A VIOLÊNCIA POLÍTICA EM BEJA NO ANO DE 1976

A PRISÃO DOS 14 ANTIFASCISTAS DE BEJA (continua)

O golpe militar de 25 de novembro de 1975 altera a correlação de forças político-militar no país. Não é o início de um processo contrarrevolucionário como a direita queria, mas é, no entanto, uma contenção do processo revolucionário tendo por base um pacto entre o PCP e o “grupo dos nove” do MFA, no âmbito do qual se aceita o socialismo como objetivo, bem como as conquistas da revolução, nomeadamente a reforma agrária, só que a partir de agora geridas exclusivamente no quadro da legitimidade eleitoral,  ou seja, ao sabor da linha política dos poderes emergentes das eleições a realizar para a Assembleia Legislativa e Presidência da República. A revolução termina e o 2.º Pacto MFA/Partidos, assinado em 25 de fevereiro de 1976, formaliza o seu fim.

No Sul, mais concretamente nos distritos de Évora e Beja, a correlação de forças, apesar das alterações a nível do poder central, determinadas pelo 25 de novembro, continua a ser favorável aos trabalhadores, desenvolvendo-se, portanto, ao longo do ano de 1976 em contraciclo com a situação nacional. Exemplo do que se afirma são os resultados das eleições para a Assembleia Legislativa de 25 de abril de 1976 onde o PCP e os partidos à sua esquerda obtêm, nos três distritos do Alentejo, 45% dos votos válidos, enquanto o PS alcança 35% desses votos.
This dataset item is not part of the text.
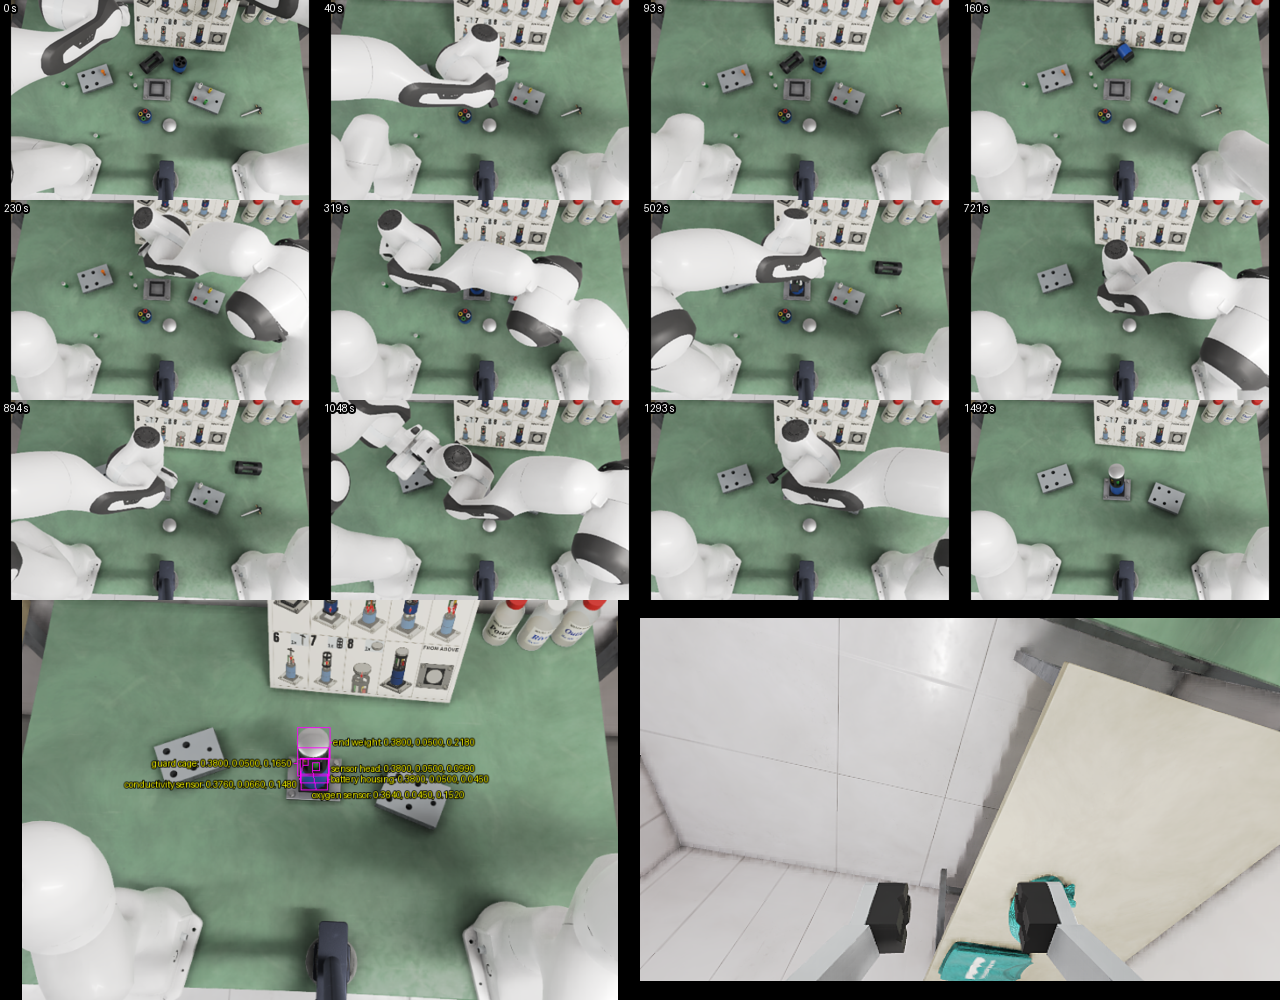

Esta tendência de afirmação da esquerda em terras do Alentejo volta a confirmar-se nas eleições para a Presidência da República do verão de 1976 com Octávio Pato, candidato do PCP, e Otelo Saraiva de Carvalho, posicionado à esquerda deste partido, obtêm, em conjunto, no Alentejo, 49,40% dos votos válidos, graças à votação expressiva de Ramalho Eanes no distrito de Portalegre, mas 56.70% nos distritos de Évora e Beja.

É, pois, neste contexto, com o movimento social dos assalariados rurais a manter, ainda, a sua dinâmica revolucionária, confrontando-se com os ataques a UCP(s) e Cooperativas, protagonizados pelos grandes proprietários agrícolas, agora organizados na CAP (Confederação dos Agricultores de Portugal) e a política do VI Governo Provisório de redefinição da reforma agrária que, em 17 de junho de 1976, em plena campanha para a Presidência da República, num clima de enorme tensão, Ramalho Eanes, apoiado pelo CDS, PPD e PS, chega a Beja, ao fim da tarde, para realizar um comício de campanha no “Largo dos Duques de Beja”, vulgo “Largo do Mercado Velho”. Para trás ficava, em Évora, um morto e vários feridos resultado dos incidentes violentos ocorridos nas imediações da praça de touros, local do comício realizado por Eanes nesta cidade.

Iniciado o comício, Ramalho Eanes confronta-se com uma parte da assistência que é apoiante do candidato Otelo Saraiva de Carvalho e que integra um núcleo de operários afetos à delegação de Beja do Sindicato dos Trabalhadores da Construção Civil do Alentejo, de cuja direção fazem parte dirigentes locais e regionais do PCP (R) e da UDP.

O clima é tenso. Poucas horas antes, João António Pereira Lúcio tinha sido abatido a tiro em Évora por uma rajada de metralhadora. A informação que corre, nunca confirmada, é que os tiros tinham partido da comitiva que acompanhava o general Eanes.

Aos assobios e às palavras de ordem dos contramanifestantes de apoio a Otelo Saraiva de Carvalho, Eanes responde em registo de grande agressividade, referindo, a dado passo, numa alusão indireta a Otelo, que se ganhasse as eleições não mandaria ninguém para o Campo Pequeno.

É, desta forma, num ambiente escaldante, que o comício chega ao fim, com a PSP, chamada ao local, a relatar ter sido alvo de injúrias e de arremesso de pedras, registando, ainda, que os contramanifestantes teriam feito vários disparos de pistola.  No entanto, não há notícia de qualquer ferido em resultado desses disparos.

Algumas horas depois, o Estado Maior do Exército anuncia, em comunicado, a instauração de um inquérito aos incidentes e o PCP, em declarações ao “Diário de Lisboa”, demarca-se do ocorrido, sublinhando que tudo se resumia a uma provocação montada por forças esquerdistas.

Em resultado do inquérito desenvolvido pelo tribunal de Beja, em novembro de 1977, mais de um ano depois, são presos 14 cidadãos antifascistas de Beja, acusados de terem perturbado o comício de Ramalho Eanes, de 17 de junho de 1976, e conduzidos à prisão de Monsanto, em Lisboa.